Helliwell presents Lizzie’s story mostly through monologue, with a bare set containing just a single chair. The pressure is on, then, to engage the audience directly for an entire hour, but fortunately Helliwell is well up to the challenge. Although we see her talking to her therapist Marie (played by Carla Kayani-Lawman – more on that shortly), Lizzie repeatedly breaks off from what she is saying to talk directly to the audience, explaining her feelings towards Marie, how she is not necessarily answering her questions fully, and explaining the background to the issues for which she is seeking therapy.
Helliwell is at ease with the audience – even when her verbal performance moves to the physical in a burlesque dance sequence midway through the play – and her conversational style is one of the reasons why Lizzie Boone is such a likable character for all her flaws. Though her interactions with Marie are hesitant and sometimes forced, her address to the audience is natural and unguarded. Helliwell does a good job of creating this balance, allowing the audience to warm to her character to pave the way for a jubilant and celebratory ending.

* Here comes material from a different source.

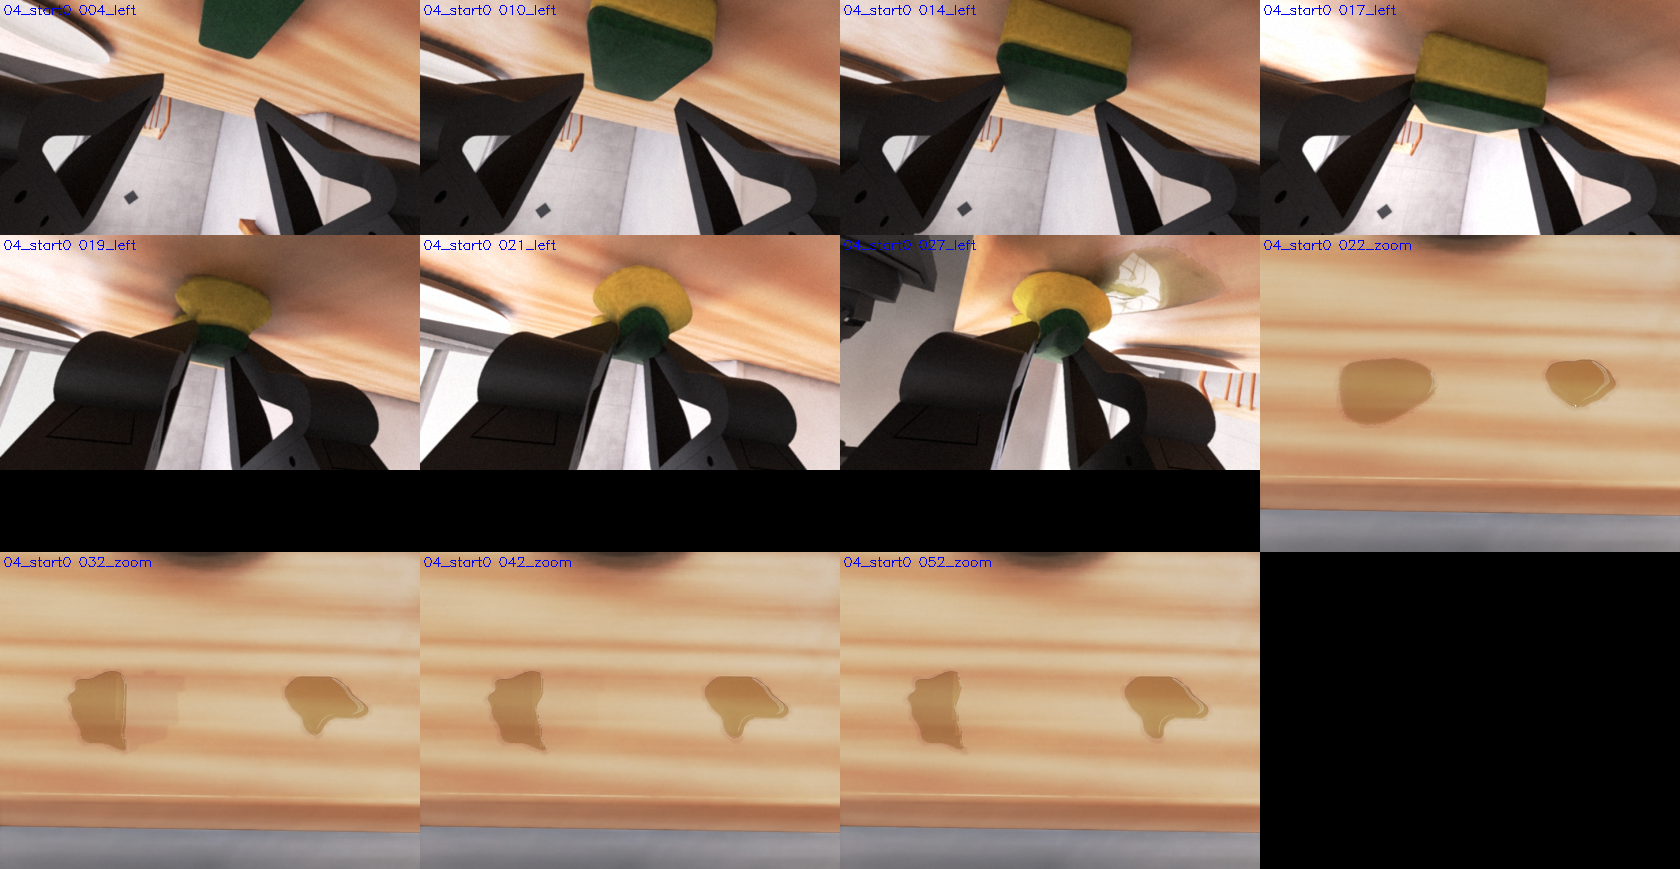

While I’ve said that Marie is played by Kayani-Lawman, it should be noted that this is an off-stage performance. Helliwell is the only performer that we see on stage. Other characters are performed through recorded voiceovers, to which Helliwell responds, often adding additional descriptive details that allow us to picture the individuals and better understand their relationship to the protagonist-narrator (whether all of the descriptions are flattering or neutral… well… no one said this wasn’t a highly subjective piece!). Through these voiceovers, we learn of Lizzie’s relationship to the various men in her life and her past, including Robin (voiced by Christopher Sutcliffe), a recent boyfriend with whom Lizzie has had a disagreement, Rick (voiced by Adrian Stretton), an unpleasant ex, Paul (voiced by Rodney Gooden), a platonic friend who responded badly to learning about the details of Lizzie’s sex life, and Mr Paxam (also voiced by Gooden), a P.E. teacher at Lizzie’s sixth form college.
It is this last character who provides some of the more unpleasant content in the show (though Rick comes a close second in many ways). As the content warnings for the show indicate, one of the issues Lizzie has been struggling with is the emotional aftermath of a sexual assault when she was at college. Helliwell takes the bold decision to enact some parts of this on stage, coupled with a voiceover of the aggressor. Bold as it may be, it’s a very astute decision, as it subtly embodies the reality of living with the aftereffects of a traumatic experience. What the audience sees is Lizzie enacting the abuse on herself (it is, after all, Helliwell’s own hands that are performing as Mr Paxam’s), while the voice of her assailant echoes around her. It was uncomfortable to watch, but very cleverly staged.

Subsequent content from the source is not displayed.